TOKYO Three consumer electronics giants last week demonstrated Secure MMC, an encrypted flash-card format for playing music on a portable phone. The cards, developed by Sanyo Electric Co., Hitachi Ltd. and Fujitsu Ltd., use a new security scheme that rides on an existing data-storage format.
Secure MMC is a new version of the Multimedia Card developed by Infinion Technologies AG, which will support the new scheme. The announcement comes just a week after other consumer companies postponed the launch of DVD-Audio players in the wake of the cracking of the player's encryption scheme. Earlier this year, Matsushita, Toshiba and SanDisk launched their own Secure Digital Memory Card.
The Ketai de Music ("Music on Your Mobile Phone") delivery system is based on a content-protection scheme, the Universal Distribution with Access Control-Media Base (UDAC-MB).
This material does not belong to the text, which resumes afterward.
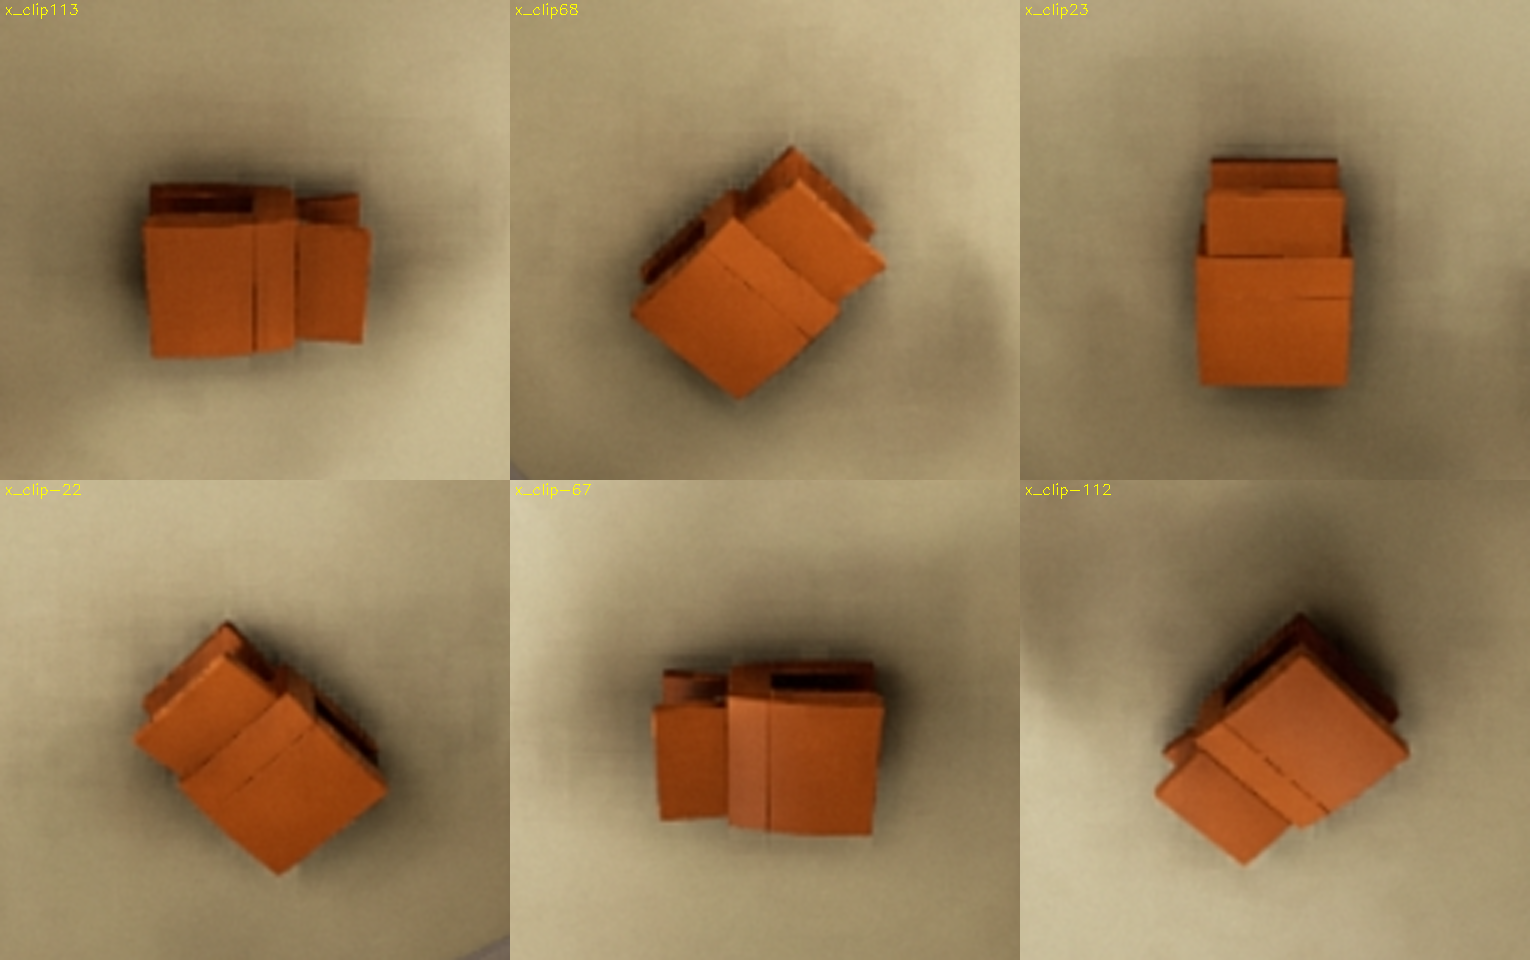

It follows a protocol standard, the Secure Multimedia Card standard and a download/playback system standards.
The companies claim the new system is the first to combine three functions in a cellular phone: voice telephony, a music downloader and a music player. Secure MMC, which will be used for music data storage, is the key component that provides strong security against the illegal duplication of data.
"Eighty-eight percent of young people in their 20s have portable phones and 70 to 80 percent of them also have portable audio players [in Japan], according to our survey. So we thought there could be a way to enjoy music" over the phone, said Fusao Terada, general manager of Sanyo's R&D headquarters. "Security was the key challenge." Sanyo began the project and asked Fujitsu to collaborate on security technology. Hitachi and then Infinion Hitachi's flash memory partner also brought their flash-card technology to the project.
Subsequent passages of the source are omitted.